Oncology, cardiovascular, and rare disease respectively account for 38%, 23%, and 17% of AstraZeneca's $33.8 billion in total sales through the first nine months of the year. All three of these segments have produced currency-neutral sales growth of at least 12% from the prior-year period.

AstraZeneca's oncology segment is being powered by a quartet of blockbuster drugs (Tagrisso, Imfinzi, Lynparza, and Calquence). Sales of Imfinzi are up 56% on a currency-neutral basis and on track to top $4 billion in full-year sales. Meanwhile, next-generation type 2 diabetes drug Farxiga has grown sales by 40% year over year and could surpass Tagrisso to become AstraZeneca's top-selling drug by year's end.

However, the steadiest growth might be found with the company's rare disease division. The acquisition of Alexion Pharmaceuticals provided AstraZeneca with a path to generate highly predictable, safe cash flow. Therapies targeted to very small pools of patients often face little pushback on list prices from health insurers, and they rarely deal with competing drugs.

Following two decades of tepid growth prospects, AstraZeneca has really stomped on the accelerator over the past five years. With sustained double-digit growth expected through mid-decade, if not well beyond, AstraZeneca looks like a smart buy for patient investors.

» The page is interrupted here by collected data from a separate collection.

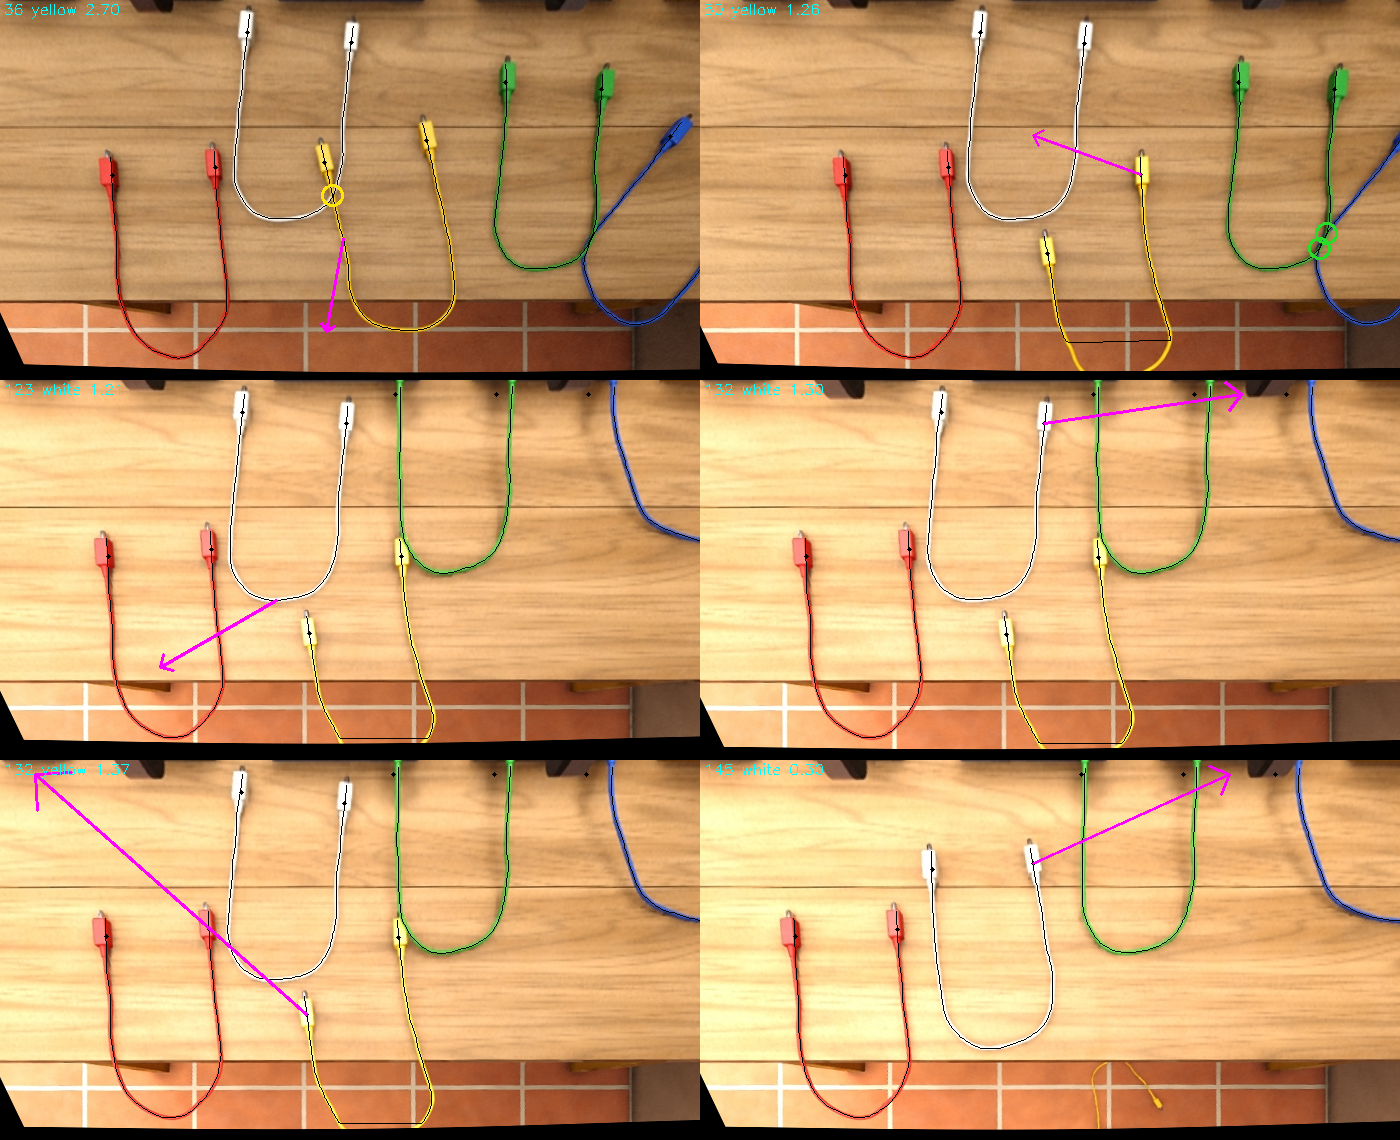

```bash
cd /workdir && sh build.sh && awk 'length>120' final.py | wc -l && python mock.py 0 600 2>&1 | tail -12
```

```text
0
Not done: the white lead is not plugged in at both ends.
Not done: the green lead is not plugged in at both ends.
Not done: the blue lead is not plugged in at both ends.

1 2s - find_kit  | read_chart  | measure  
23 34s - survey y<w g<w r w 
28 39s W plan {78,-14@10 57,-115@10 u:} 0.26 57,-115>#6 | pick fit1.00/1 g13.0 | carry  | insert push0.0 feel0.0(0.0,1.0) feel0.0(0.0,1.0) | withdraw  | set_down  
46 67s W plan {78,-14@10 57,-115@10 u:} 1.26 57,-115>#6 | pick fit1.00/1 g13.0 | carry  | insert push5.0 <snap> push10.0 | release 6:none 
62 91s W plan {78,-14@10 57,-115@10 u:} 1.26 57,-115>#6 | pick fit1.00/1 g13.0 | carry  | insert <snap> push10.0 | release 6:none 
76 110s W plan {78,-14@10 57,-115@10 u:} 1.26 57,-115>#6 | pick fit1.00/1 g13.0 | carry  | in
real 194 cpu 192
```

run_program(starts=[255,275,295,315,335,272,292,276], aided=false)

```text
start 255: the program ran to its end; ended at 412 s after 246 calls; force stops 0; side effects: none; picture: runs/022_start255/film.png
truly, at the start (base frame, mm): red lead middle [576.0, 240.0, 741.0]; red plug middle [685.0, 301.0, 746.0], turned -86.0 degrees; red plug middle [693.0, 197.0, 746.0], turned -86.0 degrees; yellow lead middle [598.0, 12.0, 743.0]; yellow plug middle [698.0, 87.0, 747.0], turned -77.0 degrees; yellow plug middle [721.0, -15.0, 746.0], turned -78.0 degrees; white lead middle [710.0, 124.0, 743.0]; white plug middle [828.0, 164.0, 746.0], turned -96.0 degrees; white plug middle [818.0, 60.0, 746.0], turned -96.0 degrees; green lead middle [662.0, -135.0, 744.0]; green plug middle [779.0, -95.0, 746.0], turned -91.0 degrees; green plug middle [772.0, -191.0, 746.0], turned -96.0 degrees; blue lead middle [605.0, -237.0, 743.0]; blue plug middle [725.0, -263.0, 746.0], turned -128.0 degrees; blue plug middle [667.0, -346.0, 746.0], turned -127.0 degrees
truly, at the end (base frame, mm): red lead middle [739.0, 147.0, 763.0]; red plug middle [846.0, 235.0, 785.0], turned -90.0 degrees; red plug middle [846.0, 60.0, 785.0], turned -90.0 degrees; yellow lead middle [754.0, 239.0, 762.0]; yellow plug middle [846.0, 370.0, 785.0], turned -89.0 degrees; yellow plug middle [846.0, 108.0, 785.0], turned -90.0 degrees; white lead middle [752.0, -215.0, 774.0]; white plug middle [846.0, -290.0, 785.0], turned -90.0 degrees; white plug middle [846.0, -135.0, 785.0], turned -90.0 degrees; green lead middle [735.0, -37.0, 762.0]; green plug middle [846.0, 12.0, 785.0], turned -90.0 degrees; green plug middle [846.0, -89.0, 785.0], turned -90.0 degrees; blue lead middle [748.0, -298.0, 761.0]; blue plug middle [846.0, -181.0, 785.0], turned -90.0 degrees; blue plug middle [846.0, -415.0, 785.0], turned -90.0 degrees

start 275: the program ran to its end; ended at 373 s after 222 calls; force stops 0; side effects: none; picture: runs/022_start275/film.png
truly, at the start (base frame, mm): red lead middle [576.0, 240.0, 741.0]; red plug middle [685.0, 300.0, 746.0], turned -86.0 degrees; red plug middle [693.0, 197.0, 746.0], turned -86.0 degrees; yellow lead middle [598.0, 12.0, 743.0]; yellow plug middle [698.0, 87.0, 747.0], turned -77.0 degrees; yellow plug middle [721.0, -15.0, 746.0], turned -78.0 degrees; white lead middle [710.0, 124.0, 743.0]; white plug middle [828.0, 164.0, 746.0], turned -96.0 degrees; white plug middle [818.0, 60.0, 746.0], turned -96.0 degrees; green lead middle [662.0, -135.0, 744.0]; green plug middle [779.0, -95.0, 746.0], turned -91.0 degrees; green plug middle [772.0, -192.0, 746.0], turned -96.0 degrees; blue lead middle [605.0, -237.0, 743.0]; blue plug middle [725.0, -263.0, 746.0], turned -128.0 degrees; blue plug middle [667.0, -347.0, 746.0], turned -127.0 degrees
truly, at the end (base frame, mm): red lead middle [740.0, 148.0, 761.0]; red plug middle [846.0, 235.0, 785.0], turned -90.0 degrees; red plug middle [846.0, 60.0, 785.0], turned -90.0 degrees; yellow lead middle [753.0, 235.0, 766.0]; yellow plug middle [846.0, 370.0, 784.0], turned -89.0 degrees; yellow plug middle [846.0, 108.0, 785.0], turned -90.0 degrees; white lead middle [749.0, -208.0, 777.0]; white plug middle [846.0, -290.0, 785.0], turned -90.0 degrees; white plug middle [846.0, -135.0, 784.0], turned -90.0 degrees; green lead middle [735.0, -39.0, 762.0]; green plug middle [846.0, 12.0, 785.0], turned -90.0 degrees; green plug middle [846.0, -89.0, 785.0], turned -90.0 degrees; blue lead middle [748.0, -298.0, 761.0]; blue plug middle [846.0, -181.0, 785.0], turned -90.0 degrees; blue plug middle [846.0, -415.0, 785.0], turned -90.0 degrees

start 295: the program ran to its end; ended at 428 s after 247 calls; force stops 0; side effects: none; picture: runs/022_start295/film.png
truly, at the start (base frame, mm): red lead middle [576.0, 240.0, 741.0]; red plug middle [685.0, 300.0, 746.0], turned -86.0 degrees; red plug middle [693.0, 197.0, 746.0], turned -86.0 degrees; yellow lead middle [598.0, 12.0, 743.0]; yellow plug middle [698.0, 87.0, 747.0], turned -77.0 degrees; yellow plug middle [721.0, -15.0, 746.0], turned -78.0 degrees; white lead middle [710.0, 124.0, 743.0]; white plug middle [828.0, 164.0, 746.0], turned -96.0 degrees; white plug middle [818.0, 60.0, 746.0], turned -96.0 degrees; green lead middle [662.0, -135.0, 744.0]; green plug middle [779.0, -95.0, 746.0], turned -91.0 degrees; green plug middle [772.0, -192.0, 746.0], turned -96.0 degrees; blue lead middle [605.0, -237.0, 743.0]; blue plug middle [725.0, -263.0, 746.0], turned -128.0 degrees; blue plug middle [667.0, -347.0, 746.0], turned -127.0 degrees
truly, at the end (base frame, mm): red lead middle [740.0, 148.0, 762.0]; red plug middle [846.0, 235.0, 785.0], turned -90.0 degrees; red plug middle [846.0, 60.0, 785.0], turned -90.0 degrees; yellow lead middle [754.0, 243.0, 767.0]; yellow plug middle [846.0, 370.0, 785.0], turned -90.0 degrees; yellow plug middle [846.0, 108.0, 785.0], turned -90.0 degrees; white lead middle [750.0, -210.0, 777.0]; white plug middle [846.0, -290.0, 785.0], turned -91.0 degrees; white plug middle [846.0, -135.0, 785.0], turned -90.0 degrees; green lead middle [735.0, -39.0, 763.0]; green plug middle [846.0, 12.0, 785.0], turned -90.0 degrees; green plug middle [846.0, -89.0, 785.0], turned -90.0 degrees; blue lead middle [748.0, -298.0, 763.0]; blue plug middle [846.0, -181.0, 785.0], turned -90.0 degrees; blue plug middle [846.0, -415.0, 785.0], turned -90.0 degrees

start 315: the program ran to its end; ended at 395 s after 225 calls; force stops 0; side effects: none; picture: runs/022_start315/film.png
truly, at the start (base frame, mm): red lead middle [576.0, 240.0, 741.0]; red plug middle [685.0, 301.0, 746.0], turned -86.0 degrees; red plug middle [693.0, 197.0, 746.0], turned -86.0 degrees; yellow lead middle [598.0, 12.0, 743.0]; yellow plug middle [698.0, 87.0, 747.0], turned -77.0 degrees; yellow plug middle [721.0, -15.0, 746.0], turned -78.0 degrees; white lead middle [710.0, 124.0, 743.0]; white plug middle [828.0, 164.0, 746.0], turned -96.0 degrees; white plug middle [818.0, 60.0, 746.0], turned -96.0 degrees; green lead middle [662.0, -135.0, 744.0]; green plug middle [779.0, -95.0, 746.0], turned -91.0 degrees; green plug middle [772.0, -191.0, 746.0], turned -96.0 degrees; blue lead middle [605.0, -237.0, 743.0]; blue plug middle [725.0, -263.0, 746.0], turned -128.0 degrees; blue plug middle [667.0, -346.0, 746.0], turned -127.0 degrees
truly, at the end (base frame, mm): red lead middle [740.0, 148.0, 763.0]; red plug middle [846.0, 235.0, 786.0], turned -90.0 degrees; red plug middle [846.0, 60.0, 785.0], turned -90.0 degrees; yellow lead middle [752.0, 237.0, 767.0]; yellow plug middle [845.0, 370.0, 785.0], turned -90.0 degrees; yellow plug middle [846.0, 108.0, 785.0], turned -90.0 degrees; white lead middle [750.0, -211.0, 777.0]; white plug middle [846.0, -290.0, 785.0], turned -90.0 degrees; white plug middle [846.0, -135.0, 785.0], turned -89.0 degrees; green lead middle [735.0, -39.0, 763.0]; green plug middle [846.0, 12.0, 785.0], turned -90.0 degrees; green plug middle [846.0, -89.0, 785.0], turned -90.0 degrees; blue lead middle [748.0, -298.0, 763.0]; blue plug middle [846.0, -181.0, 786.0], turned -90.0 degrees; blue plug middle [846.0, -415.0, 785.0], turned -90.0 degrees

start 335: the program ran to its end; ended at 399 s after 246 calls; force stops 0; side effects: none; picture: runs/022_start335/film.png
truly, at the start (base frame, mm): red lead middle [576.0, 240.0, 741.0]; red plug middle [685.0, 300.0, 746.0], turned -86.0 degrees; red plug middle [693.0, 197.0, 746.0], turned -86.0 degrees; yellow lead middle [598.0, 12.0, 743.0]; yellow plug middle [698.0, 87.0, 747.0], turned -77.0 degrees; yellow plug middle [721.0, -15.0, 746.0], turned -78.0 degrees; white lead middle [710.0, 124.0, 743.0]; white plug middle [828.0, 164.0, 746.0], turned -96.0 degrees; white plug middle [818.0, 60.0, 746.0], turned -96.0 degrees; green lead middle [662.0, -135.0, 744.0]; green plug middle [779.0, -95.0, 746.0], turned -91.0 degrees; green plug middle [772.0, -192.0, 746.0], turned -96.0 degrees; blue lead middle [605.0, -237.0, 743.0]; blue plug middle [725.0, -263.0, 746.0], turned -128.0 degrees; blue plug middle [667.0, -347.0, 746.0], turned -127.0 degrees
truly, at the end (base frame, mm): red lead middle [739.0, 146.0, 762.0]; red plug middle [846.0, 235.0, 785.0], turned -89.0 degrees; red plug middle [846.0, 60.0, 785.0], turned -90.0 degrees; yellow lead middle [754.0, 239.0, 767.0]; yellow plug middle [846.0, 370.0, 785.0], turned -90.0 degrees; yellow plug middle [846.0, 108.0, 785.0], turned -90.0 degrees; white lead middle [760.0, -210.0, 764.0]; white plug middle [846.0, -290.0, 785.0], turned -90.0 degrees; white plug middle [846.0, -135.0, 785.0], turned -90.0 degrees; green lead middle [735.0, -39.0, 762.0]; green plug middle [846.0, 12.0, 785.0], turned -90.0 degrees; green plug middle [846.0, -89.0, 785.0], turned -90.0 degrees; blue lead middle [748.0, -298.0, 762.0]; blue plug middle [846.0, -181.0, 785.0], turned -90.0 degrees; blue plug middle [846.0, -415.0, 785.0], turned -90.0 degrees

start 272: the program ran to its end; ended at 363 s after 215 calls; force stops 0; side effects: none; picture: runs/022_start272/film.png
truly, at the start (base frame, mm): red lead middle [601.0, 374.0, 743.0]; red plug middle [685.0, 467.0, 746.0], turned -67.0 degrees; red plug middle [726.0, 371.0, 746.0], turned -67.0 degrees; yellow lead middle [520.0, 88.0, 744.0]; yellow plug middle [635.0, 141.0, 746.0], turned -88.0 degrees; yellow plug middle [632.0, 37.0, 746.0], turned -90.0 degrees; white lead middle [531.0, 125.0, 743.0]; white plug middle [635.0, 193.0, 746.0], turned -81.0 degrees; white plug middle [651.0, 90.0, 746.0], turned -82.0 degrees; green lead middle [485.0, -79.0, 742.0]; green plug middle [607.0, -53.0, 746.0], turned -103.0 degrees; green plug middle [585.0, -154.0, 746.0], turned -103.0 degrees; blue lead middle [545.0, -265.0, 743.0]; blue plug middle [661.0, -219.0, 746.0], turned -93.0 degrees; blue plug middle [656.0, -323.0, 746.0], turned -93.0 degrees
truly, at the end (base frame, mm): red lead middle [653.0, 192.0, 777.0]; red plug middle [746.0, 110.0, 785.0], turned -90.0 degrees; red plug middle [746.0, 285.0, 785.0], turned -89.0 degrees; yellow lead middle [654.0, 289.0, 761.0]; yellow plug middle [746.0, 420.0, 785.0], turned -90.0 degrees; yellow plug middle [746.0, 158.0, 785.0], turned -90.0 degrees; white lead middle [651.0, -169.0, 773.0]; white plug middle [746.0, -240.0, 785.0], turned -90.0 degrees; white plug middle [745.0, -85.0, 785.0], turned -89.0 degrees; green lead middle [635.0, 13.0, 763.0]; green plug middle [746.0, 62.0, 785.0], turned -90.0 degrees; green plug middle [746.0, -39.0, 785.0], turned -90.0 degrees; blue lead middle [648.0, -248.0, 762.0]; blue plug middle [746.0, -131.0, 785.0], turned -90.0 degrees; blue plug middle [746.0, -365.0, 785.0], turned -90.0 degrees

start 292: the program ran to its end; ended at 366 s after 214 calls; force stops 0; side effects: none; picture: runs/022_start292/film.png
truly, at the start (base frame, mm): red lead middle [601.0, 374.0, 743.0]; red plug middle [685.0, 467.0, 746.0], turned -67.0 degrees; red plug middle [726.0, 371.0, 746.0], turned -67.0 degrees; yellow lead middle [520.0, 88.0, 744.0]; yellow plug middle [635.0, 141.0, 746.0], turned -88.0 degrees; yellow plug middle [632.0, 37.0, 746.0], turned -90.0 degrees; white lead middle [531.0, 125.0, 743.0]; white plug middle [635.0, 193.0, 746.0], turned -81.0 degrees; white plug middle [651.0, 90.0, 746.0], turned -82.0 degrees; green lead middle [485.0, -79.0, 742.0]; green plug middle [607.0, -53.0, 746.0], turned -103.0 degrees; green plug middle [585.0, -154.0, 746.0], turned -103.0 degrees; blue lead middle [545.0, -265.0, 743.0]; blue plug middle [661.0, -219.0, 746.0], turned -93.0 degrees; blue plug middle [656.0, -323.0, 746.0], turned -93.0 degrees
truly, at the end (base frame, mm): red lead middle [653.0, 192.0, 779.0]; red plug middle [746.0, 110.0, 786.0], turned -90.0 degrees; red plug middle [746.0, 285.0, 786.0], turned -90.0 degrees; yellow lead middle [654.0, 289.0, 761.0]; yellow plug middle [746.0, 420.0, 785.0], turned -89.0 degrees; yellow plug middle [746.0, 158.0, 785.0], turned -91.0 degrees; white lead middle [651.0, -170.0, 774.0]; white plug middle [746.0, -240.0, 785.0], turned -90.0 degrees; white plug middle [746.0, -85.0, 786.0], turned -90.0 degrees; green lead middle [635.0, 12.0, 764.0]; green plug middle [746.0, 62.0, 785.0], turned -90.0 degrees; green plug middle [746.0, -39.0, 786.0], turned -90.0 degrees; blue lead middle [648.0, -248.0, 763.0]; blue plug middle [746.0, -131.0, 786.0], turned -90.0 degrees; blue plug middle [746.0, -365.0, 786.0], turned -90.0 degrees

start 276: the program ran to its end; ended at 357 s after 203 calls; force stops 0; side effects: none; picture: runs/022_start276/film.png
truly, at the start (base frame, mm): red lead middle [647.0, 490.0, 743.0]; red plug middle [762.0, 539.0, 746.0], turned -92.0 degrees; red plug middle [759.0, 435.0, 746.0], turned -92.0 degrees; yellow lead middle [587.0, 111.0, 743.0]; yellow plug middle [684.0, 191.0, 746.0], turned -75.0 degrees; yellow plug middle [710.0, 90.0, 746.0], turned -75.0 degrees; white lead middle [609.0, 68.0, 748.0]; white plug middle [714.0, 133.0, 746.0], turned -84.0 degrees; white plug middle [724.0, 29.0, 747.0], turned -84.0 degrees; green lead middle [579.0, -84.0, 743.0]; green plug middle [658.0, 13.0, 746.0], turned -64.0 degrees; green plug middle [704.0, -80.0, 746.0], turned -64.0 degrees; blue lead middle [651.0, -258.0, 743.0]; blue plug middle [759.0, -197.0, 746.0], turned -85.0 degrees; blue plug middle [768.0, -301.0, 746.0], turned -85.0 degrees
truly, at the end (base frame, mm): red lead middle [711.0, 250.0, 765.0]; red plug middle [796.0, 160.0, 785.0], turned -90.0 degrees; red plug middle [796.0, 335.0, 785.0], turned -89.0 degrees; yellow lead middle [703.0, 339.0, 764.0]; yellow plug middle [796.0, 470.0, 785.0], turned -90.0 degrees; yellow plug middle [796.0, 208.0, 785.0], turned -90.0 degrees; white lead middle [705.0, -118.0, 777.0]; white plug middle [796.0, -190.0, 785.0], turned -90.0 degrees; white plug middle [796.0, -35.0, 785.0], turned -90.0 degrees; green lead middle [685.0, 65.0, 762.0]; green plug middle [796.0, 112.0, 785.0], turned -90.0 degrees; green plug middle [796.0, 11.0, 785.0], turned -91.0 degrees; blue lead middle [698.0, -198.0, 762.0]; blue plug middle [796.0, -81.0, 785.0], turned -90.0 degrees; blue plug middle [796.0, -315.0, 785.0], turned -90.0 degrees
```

Mickey and Minnie Mouse welcoming visitors to Disneyland.

Image source: Walt Disney.

Walt Disney

The third no-brainer stock to buy with $1,000 right now is none other than the famed "House of Mouse," Walt Disney (DIS -0.04%).

Disney has faced no shortage of headwinds since this decade began. The COVID-19 pandemic shuttered its theme parks and meaningfully slowed movie production and releases. It's also contending with a weaker advertising environment for its legacy media operations, as well as sizable operating losses as it builds out its direct-to-consumer (streaming) segment.

Despite these challenges, Walt Disney's undisputed competitive advantages and clear signs of operating progress should have long-term investors excited for the future.

Perhaps the best reason to buy shares of Walt Disney is that its collective business can't be duplicated. While there are other theme parks to visit and movies/shows to watch, the scope of Disney's content library and the emotions/engagement it can evoke simply can't be matched by any other company. Moats are incredibly hard to come by on Wall Street -- but Walt Disney has certainly established one in the entertainment industry.

The advantage of being an irreplaceable business can be seen in its pricing power. The admission price at Disneyland in Southern California has outpaced the prevailing inflation by a factor of 10 since the park opened in the summer of 1955. However, the fun factor and engagement Disney's products and services bring to the table have consumers willingly paying higher prices.

Another reason investors can be excited is the company's marked improvement from its streaming segment. Direct-to-consumer (DTC) lost $420 million during the fiscal fourth quarter (ended Sept. 30) compared to a $1.41 billion loss in the prior-year period. Purposeful cost-cutting, enticing new content, and much-needed subscription price hikes are working their magic. The company expects its DTC segment to reach profitability by the fiscal fourth quarter of 2024.

Lastly, Walt Disney is attractively priced. Full-year earnings are expected to more than double over the next four years as cost-cutting makes the company more efficient, the ad climate improves, and DTC swings to recurring profits. It looks like a surefire bargain, and that's no goofing around.